Postby Ariddia » Fri Aug 13, 2010 8:39 am

(OOC: For those of you who used to follow Ariddian affairs, I never explained how Ariddia’s institutions functioned after the transition to communism (i.e., the dissolving of the state). This is a belated attempt to rectify that lack.)

Some years ago now, the Ariddian government announced the country had finalized the transition from state socialism to stateless communism, and the People’s Democratic Social Republic became officially the Confederated Communes. Since then, Ariddia has officially had no national government. So how is it governed? This is where it gets a little complex.

Ariddia remains de jure one of the three constituent states of the Federation of the Ariddian Isles. It is also the largest of those three states, encompassing nineteen of the archipelago’s twenty major islands (the other island, Limea, being split between the other two states: West Ariddia and North-West Ariddia).

The ‘Federation’ is essentially a loose confederacy.
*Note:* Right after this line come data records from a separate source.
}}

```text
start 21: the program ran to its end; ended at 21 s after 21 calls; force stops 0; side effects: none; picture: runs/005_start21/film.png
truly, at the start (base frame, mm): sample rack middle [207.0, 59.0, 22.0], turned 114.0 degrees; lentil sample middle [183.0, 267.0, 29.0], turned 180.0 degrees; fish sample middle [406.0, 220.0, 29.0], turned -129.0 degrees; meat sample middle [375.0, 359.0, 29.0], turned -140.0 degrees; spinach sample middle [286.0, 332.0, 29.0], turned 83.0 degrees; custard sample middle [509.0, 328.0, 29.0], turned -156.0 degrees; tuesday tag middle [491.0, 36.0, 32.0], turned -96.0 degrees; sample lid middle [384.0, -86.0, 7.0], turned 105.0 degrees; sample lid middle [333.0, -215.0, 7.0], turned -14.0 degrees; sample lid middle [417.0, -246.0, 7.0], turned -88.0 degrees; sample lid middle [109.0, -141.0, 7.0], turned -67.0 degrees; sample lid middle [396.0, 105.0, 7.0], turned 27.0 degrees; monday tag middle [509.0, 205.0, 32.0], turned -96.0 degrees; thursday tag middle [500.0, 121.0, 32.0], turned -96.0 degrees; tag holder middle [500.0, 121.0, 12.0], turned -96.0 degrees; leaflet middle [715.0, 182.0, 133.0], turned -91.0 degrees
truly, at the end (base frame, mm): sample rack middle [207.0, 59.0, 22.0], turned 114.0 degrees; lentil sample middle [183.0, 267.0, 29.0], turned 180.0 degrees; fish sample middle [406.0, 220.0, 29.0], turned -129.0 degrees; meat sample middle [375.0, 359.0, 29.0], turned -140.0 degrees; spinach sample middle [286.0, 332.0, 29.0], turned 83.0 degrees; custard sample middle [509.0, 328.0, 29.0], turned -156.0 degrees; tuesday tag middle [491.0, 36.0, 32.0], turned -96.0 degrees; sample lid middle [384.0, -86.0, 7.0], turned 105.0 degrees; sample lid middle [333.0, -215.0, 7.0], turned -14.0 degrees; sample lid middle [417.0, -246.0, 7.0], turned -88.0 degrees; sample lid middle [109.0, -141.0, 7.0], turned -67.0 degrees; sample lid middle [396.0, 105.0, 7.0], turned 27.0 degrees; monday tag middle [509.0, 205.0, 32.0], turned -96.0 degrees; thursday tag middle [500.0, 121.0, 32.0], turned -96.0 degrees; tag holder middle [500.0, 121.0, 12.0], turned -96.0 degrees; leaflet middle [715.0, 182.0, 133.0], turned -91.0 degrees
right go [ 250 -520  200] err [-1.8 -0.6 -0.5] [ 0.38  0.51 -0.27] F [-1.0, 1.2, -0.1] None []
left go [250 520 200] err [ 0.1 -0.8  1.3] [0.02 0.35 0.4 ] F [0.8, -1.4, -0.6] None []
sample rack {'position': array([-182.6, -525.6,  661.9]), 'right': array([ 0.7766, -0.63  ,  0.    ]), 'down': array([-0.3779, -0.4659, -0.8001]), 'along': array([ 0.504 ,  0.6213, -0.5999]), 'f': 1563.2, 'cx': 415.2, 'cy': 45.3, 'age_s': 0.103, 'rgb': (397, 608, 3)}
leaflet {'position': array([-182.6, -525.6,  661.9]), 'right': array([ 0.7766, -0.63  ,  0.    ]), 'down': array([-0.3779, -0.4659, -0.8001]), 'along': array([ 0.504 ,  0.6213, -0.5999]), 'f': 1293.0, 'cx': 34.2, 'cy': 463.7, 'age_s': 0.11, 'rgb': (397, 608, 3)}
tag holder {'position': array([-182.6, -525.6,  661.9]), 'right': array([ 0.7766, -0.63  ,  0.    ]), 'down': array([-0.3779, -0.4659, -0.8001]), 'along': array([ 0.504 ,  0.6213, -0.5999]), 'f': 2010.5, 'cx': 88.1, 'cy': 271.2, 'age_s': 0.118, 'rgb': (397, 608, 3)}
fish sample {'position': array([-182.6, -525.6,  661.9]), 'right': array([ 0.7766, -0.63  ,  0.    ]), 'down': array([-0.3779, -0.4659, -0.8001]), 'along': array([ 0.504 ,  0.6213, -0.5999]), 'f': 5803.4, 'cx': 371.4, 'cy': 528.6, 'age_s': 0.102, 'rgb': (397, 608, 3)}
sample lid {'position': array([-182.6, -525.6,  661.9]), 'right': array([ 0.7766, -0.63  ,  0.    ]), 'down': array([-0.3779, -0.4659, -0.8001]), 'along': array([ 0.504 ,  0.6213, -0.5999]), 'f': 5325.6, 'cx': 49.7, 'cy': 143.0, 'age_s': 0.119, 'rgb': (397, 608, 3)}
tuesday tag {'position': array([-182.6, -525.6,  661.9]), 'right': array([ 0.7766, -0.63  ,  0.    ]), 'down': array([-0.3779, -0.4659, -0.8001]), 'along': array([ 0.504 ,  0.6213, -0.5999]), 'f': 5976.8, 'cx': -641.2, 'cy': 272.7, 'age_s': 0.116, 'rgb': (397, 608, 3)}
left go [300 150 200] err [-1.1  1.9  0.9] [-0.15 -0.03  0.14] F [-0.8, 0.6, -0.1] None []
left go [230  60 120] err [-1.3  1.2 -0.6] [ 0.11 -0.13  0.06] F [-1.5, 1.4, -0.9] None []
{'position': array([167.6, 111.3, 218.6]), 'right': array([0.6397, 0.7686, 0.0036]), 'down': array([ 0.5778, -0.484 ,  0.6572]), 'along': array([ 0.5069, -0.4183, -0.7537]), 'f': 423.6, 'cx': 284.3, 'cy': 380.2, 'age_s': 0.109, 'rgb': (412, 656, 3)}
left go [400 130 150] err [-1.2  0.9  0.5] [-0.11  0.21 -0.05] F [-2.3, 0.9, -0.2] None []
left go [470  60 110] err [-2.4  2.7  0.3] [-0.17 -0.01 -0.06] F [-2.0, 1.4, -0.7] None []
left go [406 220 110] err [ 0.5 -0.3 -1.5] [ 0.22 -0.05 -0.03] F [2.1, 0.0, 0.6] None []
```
Its constituent states retain full jurisdiction over internal affairs. The head of State (Prime Secretary) is elected by all Ariddian Islanders, and appoints a Secretary for Foreign Affairs, in consultation with the state legislatures. The Secretary for Foreign Affairs may only express views which are a matter of consensus for all three states; de facto, the states remain free to set their own foreign policy, and thus retain almost complete sovereignty. The Prime Secretary’s functions are purely symbolic, to emphasise the unity of all Ariddian Islanders.

West Ariddia and North-West Ariddia retain the traditional institutions of statehood, but Ariddia has, after a very long transitory period, abolished them, relinquishing authority to autonomous communes.

This is how it works:

Communes may be of any size, and are formed (and registered) with the consent of all citizens encompassed within them. They may expand, merge or split freely at any time. They function on the basis of direct democracy, with all decision-making processes to be open to all resident citizens, by whatever means the commune’s inhabitants opt for. Each commune legislates freely, and may repeal national legislation or local rules that were in force prior to the dissolving of the national legislature. The one and only restriction is that communes may not pass laws or regulations contradicting the national constitution, which remains in force.

To that end, Ariddia retains a Constitutional Council, empowered to examine and reject and communal laws, on a constitutional basis. Members of the council (seven in number) must have an advanced law degree, and experience as judges in lower courts. They are selected by sitting members, but citizens have a right to revoke them at any time. (Specifically, if 10% of all communes pass a motion in favour of a referendum on revoking a Constitutional Council judge, then a national referendum must be held, with the result to be determined by a simple majority.) The head of the Constitutional Council acts as Ariddia’s de facto ceremonial head of state.

Local courts are organised in accordance with communal specifications, with the Constitutional Council acting as a supreme court on constitutional issues.

The constitution, of course, may be amended. An amendment requires, first, a motion from 20% of communes asking for a referendum. A referendum is then held. For the amendment to pass, it must be approved by at least 80% of citizens, and by a majority in at least 80% of communes, as well as by at least three of the seven judges on the Constitutional Council. Any amendment of the Preamble to the constitution would require the approval of 90% of citizens, as well as a majority in 90% of communes, and approval by at least four Constitutional Council judges. Any amendment to article 2 of the Preamble would require an additional referendum open only to citizens recognised as Indigenous by their local Indigenous community, and would necessitate an 80% rate of approval among Indigenous voters in order to be adopted.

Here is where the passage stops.